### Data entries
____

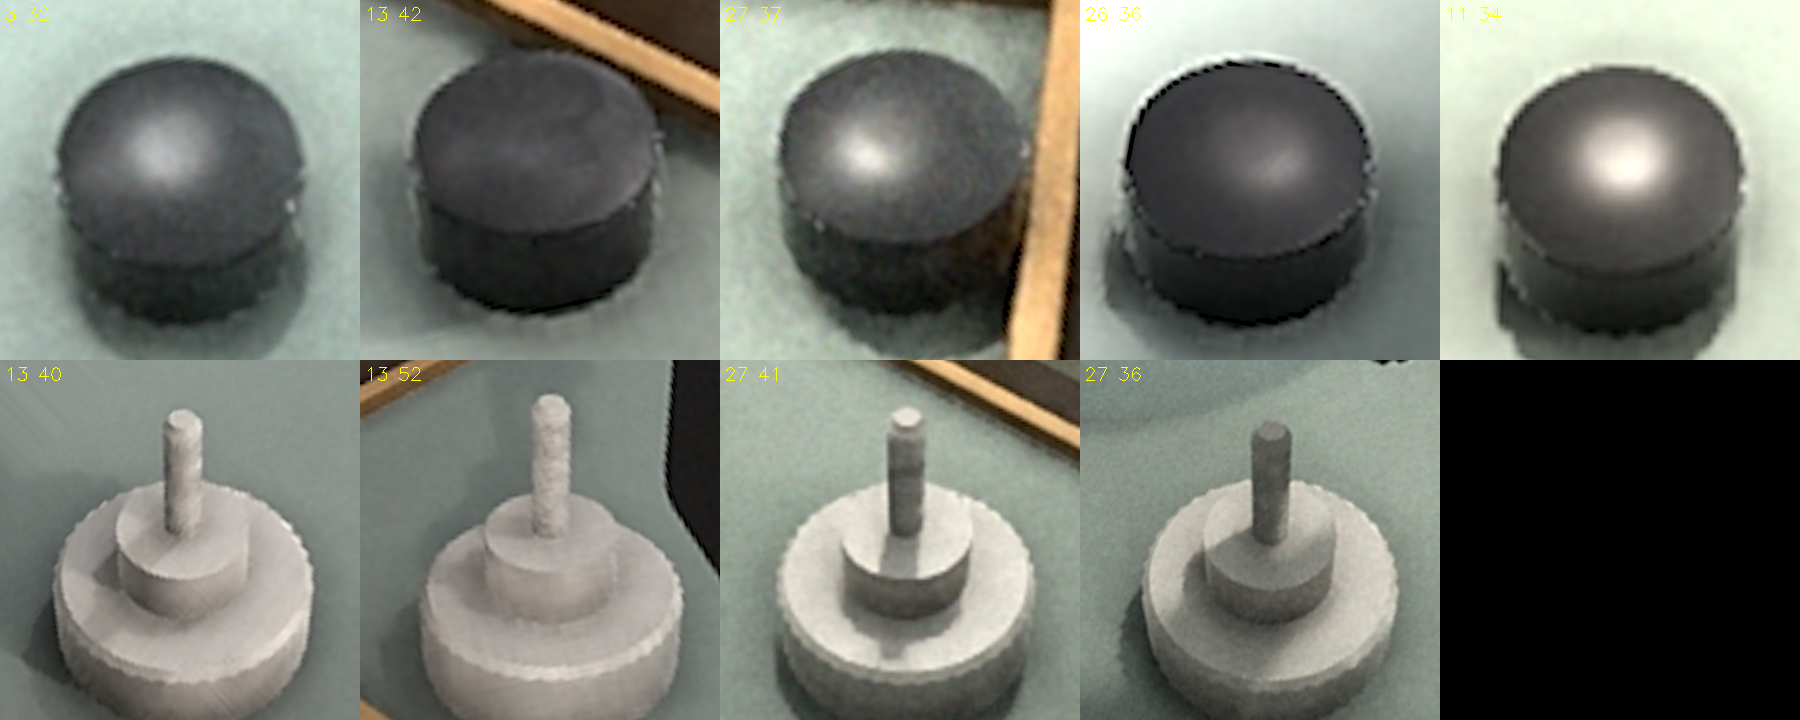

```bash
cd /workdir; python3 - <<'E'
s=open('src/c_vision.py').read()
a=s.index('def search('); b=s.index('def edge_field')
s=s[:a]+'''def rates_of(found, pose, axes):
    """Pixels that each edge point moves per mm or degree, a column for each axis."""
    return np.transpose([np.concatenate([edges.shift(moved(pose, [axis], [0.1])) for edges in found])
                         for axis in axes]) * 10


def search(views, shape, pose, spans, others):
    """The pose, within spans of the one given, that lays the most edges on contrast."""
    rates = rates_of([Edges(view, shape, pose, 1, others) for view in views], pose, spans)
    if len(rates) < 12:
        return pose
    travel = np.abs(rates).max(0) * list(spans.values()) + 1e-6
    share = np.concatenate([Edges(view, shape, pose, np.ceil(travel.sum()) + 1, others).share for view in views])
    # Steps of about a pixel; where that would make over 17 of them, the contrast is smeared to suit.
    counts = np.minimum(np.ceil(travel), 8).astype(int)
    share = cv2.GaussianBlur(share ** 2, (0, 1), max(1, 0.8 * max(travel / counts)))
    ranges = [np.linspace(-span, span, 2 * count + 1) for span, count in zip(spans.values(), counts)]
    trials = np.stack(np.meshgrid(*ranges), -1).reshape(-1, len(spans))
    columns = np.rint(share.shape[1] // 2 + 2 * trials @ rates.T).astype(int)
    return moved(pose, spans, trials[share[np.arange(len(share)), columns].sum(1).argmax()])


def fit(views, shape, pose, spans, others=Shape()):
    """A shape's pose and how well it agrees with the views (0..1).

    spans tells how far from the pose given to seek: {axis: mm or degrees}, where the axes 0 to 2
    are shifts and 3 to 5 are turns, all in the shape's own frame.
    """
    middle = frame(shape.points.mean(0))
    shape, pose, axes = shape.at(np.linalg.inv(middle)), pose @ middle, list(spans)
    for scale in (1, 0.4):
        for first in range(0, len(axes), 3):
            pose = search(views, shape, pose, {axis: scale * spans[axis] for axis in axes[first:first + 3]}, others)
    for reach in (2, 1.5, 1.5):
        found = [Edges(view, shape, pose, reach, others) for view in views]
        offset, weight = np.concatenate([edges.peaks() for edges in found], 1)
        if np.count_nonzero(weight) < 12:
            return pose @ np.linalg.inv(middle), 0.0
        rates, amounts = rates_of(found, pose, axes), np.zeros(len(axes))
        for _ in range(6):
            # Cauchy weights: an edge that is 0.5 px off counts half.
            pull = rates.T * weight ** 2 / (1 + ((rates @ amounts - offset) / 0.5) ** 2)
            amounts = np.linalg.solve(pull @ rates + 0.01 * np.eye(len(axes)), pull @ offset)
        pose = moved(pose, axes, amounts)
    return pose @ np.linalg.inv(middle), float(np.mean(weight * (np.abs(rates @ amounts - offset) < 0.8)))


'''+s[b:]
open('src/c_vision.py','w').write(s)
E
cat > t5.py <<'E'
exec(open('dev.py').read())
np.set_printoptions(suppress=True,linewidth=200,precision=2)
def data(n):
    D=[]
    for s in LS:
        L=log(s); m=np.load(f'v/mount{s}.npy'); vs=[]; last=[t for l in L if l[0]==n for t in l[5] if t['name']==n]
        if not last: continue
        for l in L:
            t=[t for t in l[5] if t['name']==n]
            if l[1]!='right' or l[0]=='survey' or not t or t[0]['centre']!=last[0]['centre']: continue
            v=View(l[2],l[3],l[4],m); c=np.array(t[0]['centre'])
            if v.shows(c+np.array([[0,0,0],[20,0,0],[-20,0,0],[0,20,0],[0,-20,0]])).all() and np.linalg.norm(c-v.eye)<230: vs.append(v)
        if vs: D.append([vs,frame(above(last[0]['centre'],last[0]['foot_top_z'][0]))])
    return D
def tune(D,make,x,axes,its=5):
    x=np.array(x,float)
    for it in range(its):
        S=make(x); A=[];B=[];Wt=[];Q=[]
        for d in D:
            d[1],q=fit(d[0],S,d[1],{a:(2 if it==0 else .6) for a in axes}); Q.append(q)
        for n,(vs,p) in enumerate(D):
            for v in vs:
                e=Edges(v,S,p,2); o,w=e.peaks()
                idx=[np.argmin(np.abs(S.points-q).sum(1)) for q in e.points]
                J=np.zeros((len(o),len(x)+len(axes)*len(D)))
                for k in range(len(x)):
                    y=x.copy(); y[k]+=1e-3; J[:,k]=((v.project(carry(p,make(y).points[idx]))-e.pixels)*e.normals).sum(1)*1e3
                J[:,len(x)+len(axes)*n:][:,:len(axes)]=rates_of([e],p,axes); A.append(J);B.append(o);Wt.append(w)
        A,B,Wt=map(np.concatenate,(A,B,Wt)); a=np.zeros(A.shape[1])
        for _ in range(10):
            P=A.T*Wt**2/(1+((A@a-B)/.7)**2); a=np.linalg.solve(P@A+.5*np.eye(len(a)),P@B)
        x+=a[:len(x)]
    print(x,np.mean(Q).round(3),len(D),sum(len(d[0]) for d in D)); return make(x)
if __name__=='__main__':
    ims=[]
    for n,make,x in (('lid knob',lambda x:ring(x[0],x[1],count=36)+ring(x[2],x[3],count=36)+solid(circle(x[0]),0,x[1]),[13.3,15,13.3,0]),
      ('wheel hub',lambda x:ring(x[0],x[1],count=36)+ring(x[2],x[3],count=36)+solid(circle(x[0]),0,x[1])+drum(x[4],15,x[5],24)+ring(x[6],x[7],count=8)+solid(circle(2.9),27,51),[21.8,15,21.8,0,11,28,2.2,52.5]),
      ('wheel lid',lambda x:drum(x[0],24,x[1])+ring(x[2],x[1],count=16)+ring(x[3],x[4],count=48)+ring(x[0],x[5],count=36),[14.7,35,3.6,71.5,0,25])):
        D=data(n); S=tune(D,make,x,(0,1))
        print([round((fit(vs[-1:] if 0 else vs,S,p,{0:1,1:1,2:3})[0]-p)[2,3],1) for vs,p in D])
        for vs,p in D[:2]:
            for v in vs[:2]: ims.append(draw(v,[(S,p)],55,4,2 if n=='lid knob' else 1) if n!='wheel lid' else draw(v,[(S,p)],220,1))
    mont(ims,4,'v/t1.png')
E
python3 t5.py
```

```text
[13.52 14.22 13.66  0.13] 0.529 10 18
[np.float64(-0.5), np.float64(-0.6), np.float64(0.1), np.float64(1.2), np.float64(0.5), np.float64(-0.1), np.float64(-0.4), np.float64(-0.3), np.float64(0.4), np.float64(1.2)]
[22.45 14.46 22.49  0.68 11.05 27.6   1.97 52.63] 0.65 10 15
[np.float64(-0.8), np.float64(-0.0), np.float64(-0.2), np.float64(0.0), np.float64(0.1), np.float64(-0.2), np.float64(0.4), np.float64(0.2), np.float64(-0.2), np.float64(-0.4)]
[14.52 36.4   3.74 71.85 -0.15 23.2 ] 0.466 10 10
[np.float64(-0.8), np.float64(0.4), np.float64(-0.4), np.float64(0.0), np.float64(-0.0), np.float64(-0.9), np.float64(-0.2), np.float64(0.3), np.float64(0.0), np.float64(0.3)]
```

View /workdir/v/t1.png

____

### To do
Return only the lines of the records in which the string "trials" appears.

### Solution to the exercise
    trials = np.stack(np.meshgrid(*ranges), -1).reshape(-1, len(spans))
    columns = np.rint(share.shape[1] // 2 + 2 * trials @ rates.T).astype(int)
    return moved(pose, spans, trials[share[np.arange(len(share)), columns].sum(1).argmax()])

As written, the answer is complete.